Commercial arbitration awards possibly subject to increased judicial scrutiny

Pursuant to the Federal Arbitration Act and the United Nations Convention on the Recognition and Enforcement of Foreign Arbitral Awards, arbitration awards are reviewed by US courts on only limited grounds. While one such ground is where enforcement of the arbitral award "would be contrary to the public policy" of the United States, several US courts have held that review is available only where an award is contrary to well-established public policy. In a writ of certiorari involving a patent licensing dispute, Dow AgroSciences, LLC is now asking the Supreme Court to reduce the deference that US courts give to arbitration tribunals.

Leemans patents
In 1992 Bayer, through a predecessor, licensed to Dow four US patents directed to a gene that provides herbicide resistance to crops (the ‘Leemans patents’). In 2012 Bayer alleged that Dow had breached the licensing agreement by sublicensing the Leemans patents to a third party and, on that basis, terminated it.

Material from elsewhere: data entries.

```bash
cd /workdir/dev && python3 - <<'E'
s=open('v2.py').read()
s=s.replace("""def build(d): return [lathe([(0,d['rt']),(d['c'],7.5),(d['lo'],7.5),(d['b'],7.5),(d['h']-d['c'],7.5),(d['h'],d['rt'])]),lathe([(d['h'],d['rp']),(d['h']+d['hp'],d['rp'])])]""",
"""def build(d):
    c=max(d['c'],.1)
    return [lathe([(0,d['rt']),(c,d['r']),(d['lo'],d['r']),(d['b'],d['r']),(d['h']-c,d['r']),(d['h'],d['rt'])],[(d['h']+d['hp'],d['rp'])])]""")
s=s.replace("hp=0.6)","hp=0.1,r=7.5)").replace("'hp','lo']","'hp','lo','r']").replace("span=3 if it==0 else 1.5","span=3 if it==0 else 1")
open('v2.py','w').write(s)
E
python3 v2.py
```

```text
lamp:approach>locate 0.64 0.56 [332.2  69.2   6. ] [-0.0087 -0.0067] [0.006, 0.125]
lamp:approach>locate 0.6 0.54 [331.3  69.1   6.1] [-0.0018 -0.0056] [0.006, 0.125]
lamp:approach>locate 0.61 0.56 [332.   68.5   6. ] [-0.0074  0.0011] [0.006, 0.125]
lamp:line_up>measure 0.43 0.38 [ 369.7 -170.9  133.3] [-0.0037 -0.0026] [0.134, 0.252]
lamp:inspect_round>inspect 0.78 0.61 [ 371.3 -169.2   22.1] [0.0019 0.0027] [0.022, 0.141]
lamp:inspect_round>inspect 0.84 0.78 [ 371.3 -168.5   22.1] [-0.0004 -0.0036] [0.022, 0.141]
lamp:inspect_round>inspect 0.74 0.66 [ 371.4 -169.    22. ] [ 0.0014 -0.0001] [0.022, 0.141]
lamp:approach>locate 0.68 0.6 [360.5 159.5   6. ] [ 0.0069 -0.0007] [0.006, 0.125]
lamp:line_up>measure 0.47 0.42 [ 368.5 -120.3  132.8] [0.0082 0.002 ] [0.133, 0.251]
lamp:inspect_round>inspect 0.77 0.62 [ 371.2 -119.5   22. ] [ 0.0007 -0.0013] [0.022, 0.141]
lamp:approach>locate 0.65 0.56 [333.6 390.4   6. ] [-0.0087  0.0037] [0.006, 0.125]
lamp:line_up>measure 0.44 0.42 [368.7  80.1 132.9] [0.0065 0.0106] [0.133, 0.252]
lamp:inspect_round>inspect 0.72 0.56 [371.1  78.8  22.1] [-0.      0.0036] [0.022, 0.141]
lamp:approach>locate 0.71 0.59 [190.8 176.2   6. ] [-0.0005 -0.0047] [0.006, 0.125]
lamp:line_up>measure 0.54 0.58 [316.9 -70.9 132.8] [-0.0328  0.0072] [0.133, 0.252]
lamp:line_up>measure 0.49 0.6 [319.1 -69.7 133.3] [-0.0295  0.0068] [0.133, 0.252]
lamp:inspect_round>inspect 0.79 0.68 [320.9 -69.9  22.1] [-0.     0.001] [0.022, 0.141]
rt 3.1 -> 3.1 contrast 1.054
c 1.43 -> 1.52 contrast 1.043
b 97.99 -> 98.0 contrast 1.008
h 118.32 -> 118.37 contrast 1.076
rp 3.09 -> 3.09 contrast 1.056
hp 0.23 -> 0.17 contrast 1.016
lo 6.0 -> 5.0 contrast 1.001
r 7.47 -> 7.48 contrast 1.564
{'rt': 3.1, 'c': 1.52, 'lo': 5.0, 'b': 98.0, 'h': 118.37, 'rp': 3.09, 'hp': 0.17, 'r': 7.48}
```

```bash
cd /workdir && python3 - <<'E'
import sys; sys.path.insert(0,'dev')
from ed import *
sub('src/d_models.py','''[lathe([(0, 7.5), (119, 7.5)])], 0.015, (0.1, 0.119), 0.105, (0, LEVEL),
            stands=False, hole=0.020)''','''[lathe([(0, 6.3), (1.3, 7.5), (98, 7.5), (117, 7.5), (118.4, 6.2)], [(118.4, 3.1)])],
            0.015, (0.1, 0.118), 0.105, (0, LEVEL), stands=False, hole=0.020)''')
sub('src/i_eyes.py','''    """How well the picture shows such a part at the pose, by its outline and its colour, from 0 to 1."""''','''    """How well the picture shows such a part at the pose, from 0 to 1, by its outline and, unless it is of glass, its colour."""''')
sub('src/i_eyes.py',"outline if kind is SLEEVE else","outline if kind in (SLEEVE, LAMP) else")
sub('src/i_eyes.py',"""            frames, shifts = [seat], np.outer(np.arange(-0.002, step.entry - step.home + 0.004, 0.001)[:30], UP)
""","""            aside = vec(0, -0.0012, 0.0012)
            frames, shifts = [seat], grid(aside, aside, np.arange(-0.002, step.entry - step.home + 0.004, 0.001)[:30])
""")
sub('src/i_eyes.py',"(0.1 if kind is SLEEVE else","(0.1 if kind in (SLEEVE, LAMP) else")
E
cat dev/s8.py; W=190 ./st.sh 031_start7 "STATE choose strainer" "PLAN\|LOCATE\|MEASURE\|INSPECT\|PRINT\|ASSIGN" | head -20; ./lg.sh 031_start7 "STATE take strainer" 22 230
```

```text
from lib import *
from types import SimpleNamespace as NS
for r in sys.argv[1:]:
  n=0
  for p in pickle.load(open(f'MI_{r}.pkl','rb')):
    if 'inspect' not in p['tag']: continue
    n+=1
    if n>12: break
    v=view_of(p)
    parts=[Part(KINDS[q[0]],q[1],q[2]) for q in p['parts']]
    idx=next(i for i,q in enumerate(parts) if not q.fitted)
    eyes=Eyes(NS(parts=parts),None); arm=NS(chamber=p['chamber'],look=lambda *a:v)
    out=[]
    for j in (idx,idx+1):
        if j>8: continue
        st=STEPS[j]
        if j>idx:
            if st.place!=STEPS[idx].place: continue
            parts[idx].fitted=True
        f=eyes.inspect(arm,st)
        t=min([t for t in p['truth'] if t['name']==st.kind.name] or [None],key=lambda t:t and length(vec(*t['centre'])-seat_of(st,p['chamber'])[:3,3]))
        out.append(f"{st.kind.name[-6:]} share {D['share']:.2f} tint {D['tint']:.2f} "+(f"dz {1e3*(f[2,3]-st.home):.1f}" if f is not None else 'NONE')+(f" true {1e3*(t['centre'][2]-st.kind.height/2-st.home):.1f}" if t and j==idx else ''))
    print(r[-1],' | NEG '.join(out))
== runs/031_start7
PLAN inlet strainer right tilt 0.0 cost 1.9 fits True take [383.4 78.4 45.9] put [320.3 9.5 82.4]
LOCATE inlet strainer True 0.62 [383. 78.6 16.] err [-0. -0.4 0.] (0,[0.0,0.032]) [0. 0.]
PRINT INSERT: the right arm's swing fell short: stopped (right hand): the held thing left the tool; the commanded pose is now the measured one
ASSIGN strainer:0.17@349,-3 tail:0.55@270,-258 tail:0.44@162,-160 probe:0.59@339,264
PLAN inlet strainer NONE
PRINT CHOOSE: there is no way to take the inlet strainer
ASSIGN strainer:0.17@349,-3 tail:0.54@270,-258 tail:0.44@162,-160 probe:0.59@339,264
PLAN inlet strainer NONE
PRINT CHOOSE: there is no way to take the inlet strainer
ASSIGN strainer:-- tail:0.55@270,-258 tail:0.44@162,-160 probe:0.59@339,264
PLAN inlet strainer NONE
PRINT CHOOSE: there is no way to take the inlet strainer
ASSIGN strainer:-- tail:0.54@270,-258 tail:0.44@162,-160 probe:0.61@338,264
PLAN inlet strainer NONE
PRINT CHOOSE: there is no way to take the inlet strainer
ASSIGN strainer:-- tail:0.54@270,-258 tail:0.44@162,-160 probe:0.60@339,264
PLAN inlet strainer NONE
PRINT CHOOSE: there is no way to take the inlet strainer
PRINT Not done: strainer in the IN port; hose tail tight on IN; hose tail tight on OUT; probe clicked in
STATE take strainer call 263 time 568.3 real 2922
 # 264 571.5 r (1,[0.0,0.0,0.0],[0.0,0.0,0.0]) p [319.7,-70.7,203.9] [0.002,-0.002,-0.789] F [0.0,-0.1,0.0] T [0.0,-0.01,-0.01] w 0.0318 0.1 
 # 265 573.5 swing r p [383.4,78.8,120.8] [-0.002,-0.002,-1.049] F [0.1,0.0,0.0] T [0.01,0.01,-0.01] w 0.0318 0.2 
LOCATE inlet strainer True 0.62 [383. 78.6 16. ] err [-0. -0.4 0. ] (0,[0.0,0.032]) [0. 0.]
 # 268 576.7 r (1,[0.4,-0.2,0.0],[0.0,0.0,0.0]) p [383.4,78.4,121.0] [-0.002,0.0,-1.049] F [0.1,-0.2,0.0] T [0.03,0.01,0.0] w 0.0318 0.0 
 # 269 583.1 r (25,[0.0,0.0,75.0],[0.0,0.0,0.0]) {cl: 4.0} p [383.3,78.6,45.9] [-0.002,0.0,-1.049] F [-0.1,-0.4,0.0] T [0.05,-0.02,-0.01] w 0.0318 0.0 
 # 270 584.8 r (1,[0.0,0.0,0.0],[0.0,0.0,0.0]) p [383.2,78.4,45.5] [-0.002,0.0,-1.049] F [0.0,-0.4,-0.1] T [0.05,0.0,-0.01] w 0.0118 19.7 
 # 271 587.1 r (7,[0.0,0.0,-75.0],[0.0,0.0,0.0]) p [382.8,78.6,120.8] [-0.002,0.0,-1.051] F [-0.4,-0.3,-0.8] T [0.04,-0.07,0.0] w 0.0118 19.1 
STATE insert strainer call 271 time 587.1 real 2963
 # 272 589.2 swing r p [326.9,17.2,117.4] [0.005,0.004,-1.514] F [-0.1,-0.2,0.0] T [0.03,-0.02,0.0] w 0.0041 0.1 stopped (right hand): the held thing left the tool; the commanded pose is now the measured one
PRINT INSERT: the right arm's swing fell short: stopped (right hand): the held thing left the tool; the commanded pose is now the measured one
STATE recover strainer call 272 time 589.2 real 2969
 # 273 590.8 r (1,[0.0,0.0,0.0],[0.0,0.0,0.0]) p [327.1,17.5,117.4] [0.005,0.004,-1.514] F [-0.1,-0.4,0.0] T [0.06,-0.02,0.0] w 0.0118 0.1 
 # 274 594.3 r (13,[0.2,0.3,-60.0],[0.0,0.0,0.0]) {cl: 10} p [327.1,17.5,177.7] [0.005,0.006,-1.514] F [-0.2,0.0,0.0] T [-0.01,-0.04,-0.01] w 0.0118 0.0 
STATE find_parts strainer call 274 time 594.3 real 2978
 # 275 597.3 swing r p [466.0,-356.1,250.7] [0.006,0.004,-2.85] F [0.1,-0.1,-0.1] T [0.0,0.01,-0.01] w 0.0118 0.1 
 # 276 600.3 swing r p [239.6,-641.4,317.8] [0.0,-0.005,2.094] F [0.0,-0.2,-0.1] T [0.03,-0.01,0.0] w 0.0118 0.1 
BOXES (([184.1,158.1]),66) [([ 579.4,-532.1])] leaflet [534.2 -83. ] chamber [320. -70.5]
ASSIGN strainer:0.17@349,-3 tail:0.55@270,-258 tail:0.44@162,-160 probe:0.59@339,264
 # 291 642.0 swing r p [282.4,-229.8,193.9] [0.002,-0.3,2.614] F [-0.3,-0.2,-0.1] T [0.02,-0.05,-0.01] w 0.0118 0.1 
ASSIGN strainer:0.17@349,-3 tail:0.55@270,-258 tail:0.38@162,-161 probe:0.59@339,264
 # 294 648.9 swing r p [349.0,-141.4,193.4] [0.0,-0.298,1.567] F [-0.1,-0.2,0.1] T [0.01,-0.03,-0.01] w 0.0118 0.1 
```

Bayer then commenced arbitration against Dow in the International Court of Arbitration pursuant to the terms of the licensing agreement.

USPTO ruling
During the arbitration, Dow filed a request for ex parte re-examination of the Leemans patents at the US Patent and Trademark Office (USPTO). The USPTO ultimately found the Leemans patents invalid on grounds of double patenting over a separate group of patents directed to the same gene that expired in January 2011. Although the separate group of patents was owned by another subsidiary of Bayer's parent company, the USPTO held that "Bayer's common ownership of the patents has resulted in an unjustified time-wise extension of Bayer's right to exclude others from practicing the invention". In other words, the USPTO found that the Leemans patents were invalid because they would allow Bayer to extend its monopoly over the gene at issue beyond the time provided for under US patent law, notwithstanding that the patents were owned by separate subsidiaries of the same parent company.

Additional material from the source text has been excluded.